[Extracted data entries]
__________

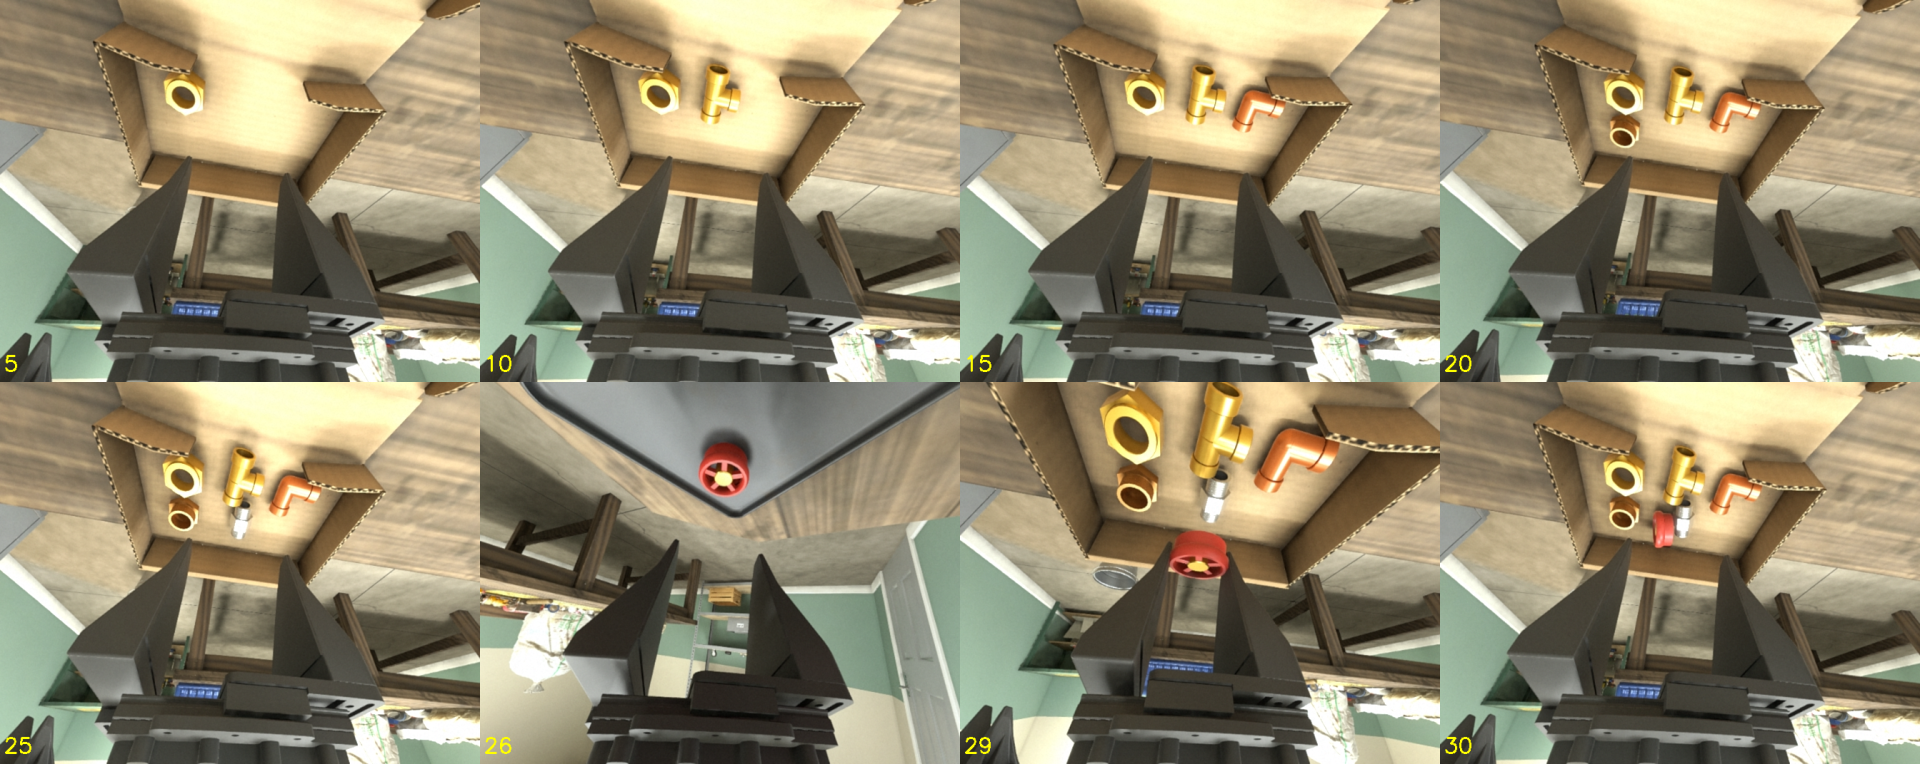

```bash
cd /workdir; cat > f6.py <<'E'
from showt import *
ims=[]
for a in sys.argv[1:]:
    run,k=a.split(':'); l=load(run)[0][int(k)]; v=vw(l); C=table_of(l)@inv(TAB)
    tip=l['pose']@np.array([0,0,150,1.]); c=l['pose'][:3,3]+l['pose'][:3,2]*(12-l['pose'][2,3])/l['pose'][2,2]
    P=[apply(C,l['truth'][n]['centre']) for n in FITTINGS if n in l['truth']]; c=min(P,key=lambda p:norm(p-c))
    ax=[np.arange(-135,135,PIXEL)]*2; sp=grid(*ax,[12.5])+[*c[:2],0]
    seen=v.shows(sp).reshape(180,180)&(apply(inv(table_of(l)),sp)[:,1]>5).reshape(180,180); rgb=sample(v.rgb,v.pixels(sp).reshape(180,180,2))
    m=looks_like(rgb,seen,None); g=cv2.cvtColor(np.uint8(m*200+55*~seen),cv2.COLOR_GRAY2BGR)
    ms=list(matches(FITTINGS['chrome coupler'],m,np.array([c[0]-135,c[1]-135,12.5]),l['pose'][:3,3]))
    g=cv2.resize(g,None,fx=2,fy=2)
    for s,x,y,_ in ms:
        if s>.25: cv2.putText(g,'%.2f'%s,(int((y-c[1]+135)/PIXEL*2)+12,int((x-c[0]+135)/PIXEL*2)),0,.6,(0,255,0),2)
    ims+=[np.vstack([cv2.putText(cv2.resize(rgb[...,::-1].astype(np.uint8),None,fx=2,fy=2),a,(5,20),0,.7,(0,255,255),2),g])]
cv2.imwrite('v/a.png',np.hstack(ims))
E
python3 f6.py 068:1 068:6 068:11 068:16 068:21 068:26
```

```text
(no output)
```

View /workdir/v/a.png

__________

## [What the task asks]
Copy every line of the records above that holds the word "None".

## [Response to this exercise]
    m=looks_like(rgb,seen,None); g=cv2.cvtColor(np.uint8(m*200+55*~seen),cv2.COLOR_GRAY2BGR)
    g=cv2.resize(g,None,fx=2,fy=2)
    ims+=[np.vstack([cv2.putText(cv2.resize(rgb[...,::-1].astype(np.uint8),None,fx=2,fy=2),a,(5,20),0,.7,(0,255,255),2),g])]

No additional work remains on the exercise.